第69話私も罪な女である
◆
今年は色々あった。
初めての事も、苦手な事も、不得意な事も、全て隣に水樹がいるだけで楽しい思い出に変わって行くから不思議であると共に、こういう日々がこれからも続いて行くようにと願う。
「と、言うわけでみかん取って来て頂戴」
「何が『と、言う訳で』だよ。 自分で取って来れば良いだろ?」
「玄関横のダンボール箱に入ってるから」
「え? 無視ですか? そして何で俺まだ了承していないのに俺が取りに行く前提で話を進めているんだよ」
「うるさいわね。 愛する彼女のために身を粉にして働きたいと思うのが男性でしょう? だから私がその願いを叶えてあげようとしてんじゃない。 そう、これはいうなれば自演事業よ慈善事業」
「何が慈善事業だよ。 それに美奈子の理論で言えば、男は仕事、女は家事って事になるから彼氏の為に家の事を献身的なサポートで支えるのが女性ってことになるが?」
「…………」
「…………」
「コタツから出たくないだけでしょう? だったら取りに行くくらいしてくれても良いじゃない」
「そのコタツの魔力にどっぷりハマってしまっているのは美奈子もだろう?」
外はすっかり寒くなり、今日に至っては雪まで降っている始末。
そんな日にコタツから出ろと言うのは死刑宣告に近いほどの発言である。
彼女に対してその態度は何んだと言いたいところだけれども、私も水樹と同じくコタツムリ一族故に、私が出て取りに行くという答えはない。
そして、どちらからともなく近づいていき、最終的には二人寄り添う。
みかんがなくても、体と体が触れある距離にいる、ただそれだけで幸せである。
「今年も色々あったね」
「そうだなぁ。

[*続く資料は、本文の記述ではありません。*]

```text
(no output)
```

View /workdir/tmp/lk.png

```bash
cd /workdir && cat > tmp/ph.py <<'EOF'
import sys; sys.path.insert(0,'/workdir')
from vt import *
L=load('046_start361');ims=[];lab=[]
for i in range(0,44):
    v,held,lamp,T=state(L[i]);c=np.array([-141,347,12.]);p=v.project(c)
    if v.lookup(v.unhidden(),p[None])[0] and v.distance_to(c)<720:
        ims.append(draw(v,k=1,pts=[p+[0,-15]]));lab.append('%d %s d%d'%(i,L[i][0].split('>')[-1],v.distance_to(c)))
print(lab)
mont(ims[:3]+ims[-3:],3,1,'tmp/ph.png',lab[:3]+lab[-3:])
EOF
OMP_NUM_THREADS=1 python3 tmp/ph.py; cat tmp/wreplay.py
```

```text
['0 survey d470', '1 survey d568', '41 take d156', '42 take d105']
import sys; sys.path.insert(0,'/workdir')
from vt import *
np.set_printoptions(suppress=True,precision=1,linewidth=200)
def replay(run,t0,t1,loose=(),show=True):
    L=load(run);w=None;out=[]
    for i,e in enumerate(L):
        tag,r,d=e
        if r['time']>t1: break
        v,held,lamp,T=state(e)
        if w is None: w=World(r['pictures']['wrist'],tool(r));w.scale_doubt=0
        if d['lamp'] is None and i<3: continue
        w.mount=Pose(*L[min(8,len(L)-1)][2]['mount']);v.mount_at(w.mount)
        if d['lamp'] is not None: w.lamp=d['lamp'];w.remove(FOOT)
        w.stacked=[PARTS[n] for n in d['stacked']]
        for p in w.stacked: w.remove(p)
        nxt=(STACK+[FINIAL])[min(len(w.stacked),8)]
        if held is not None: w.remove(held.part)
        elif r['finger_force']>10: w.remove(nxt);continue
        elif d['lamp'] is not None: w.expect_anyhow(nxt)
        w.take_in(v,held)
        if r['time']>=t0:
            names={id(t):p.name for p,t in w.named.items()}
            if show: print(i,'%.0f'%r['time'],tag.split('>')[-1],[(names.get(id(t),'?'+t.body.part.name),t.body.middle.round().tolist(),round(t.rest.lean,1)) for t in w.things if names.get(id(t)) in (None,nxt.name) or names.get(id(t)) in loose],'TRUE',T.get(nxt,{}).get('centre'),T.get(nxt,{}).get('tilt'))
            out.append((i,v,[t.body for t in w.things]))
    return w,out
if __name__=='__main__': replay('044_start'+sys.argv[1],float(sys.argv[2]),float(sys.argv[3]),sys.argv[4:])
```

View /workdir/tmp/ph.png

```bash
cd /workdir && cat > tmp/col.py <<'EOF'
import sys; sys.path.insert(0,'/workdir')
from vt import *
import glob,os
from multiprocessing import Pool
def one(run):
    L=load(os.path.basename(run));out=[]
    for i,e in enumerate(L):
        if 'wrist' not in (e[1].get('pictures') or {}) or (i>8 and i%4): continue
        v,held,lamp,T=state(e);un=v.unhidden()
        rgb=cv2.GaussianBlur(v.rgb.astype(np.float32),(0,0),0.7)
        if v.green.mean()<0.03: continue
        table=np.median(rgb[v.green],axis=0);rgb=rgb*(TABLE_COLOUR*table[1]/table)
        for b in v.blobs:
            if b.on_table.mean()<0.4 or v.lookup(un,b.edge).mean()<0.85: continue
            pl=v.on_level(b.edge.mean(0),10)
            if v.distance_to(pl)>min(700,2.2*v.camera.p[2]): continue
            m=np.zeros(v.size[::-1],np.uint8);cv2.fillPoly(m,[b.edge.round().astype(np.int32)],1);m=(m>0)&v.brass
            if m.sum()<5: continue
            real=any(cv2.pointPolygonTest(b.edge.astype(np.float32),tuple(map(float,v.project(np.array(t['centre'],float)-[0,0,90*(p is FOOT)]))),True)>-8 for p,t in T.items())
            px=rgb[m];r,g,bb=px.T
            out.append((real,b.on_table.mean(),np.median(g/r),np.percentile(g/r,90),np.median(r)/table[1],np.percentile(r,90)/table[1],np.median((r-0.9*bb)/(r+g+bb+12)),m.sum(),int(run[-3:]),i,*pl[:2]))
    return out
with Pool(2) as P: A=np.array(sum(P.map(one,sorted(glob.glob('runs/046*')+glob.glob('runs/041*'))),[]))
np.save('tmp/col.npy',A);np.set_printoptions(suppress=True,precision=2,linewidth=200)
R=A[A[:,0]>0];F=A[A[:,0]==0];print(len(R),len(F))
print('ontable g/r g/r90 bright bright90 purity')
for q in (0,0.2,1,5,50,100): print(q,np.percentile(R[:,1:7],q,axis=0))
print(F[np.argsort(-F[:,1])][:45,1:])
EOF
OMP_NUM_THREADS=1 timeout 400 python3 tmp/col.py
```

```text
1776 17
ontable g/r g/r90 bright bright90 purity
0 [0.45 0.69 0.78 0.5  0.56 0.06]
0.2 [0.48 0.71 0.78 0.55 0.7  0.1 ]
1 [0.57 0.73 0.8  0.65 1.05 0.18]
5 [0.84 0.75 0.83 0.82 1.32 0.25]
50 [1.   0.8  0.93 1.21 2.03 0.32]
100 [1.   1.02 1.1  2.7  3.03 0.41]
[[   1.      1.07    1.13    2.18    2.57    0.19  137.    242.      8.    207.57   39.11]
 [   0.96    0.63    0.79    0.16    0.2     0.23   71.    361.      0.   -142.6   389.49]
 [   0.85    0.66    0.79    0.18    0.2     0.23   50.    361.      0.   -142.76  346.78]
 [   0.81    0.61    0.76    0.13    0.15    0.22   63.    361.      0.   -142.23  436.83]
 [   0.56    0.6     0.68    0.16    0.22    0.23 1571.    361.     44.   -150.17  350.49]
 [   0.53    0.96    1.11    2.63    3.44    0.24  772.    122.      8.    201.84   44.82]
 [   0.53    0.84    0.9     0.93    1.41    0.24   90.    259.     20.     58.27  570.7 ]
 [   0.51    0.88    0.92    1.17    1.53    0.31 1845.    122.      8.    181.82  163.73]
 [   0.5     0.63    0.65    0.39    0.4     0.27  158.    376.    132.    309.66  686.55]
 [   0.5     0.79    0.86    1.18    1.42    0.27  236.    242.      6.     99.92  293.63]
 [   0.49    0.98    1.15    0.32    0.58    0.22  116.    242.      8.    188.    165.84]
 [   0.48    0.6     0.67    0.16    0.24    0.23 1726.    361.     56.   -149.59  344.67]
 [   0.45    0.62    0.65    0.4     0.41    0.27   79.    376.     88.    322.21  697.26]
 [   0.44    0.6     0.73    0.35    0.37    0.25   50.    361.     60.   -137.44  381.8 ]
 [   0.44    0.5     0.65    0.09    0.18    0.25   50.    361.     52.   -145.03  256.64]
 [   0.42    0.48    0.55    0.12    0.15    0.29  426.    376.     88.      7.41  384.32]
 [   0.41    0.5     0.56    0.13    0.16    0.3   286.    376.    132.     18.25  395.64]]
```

去年も色々あったけど今年は今年で色々あったな……」
この、二人でまったりする時間が私は大好きだ。
そしてそれ以上にイチャイチャする時間の方が好きである。
「どうしたそんな表情をして。 もうそろそろお前の家族が帰って来るんじゃないのか?」
「そうだけど、帰って来るまではイチャイチャできる……」
私たちはセックスこそしてはいないもののキスまでならば二人の時間ができた時には絶対するようになった。
言い換えればキスの味にハマった。
お互いに触れているだけで幸せになれるのだ。
キスなんかすればもう頭が真っ白になってしまうくらい幸せを感じてしまう。
もはや中毒とも言えよう。
好きな人とのキスの字を一度でも知ってしまったら、知らなかったあの頃にはもう戻れない。
そう、私は大人の階段を着実に登っていっているのである。